Dick O'Connell - Removal From Power

Removal From Power

But O'Connell's tenure with the Red Sox and his baseball career were about to come to an end. Tom Yawkey, who trusted O'Connell to be his top executive, died of leukemia on July 9, 1976. His wife, Jean, was an ally of Sullivan, who was still with the Red Sox as amateur scouting director. She criticized O'Connell's player transactions, his willingness to negotiate with potential free agents Fisk, Lynn and Burleson, and his attempted big-money purchase of Rollie Fingers and Joe Rudi from the Oakland A's in June 1976 (vetoed within days by Commissioner of Baseball Bowie Kuhn). When she put the club up for sale in 1977, she chose Sullivan's ownership group, and then fired O'Connell as GM — in favor of Sullivan — after the Red Sox finished 2½ games behind the New York Yankees in the pennant race.

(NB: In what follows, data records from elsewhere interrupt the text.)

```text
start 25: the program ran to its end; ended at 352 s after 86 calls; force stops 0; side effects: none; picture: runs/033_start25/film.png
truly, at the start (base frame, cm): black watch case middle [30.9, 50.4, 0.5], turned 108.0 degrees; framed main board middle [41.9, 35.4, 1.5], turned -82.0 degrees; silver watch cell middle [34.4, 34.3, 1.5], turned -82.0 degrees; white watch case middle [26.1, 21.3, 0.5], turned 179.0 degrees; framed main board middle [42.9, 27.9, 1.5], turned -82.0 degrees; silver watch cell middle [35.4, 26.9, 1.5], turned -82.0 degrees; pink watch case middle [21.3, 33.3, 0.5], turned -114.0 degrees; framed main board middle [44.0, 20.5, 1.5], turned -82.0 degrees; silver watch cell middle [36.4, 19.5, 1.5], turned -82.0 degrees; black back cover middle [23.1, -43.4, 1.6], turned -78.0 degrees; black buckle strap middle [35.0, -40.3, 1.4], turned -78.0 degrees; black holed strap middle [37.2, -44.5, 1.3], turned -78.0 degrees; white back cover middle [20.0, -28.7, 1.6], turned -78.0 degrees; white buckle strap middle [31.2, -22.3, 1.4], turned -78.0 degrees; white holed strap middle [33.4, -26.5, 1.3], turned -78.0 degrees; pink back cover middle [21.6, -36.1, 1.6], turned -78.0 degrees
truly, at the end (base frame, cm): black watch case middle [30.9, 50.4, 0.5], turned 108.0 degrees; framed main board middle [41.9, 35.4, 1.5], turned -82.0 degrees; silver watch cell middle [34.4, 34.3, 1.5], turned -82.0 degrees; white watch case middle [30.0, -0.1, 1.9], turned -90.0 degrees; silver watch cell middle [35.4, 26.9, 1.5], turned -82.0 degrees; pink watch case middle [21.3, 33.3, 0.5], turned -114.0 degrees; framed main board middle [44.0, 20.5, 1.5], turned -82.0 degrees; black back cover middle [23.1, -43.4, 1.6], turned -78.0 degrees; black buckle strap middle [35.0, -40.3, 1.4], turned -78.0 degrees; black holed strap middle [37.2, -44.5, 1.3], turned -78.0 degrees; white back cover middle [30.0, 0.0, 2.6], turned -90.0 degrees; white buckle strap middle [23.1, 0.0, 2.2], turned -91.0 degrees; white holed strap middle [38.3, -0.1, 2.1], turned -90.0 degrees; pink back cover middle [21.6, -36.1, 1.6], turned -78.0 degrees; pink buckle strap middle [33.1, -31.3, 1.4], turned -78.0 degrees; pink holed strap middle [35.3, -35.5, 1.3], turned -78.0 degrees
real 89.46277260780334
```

The firing ended O'Connell's baseball career, although almost six years later, on June 6, 1983, a bizarre postscript was added. A power struggle broke out among the Red Sox ownership group, and one of the general partners, Edward "Buddy" LeRoux, staged a coup d'état. LeRoux announced a takeover of the Red Sox, and fired Sullivan, his fellow general partner, from the GM role. Surprisingly, he unveiled O'Connell, then 68, as his choice to lead the team — the first time O'Connell set foot inside Fenway Park since his 1977 dismissal. But LeRoux' "coup" was halted by court order, and Sullivan remained in power.

Over time, however, O'Connell and the Red Sox mended fences and he was admitted to the Boston Red Sox Hall of Fame in 1997. Pundits hailed him as the architect who most helped to create Red Sox Nation by bringing the team back from near-irrelevance in 1967.

By the time of his death, at age 87 on August 18, 2002, in Lexington, Massachusetts, O'Connell was recognized as one of the most important men in Red Sox annals.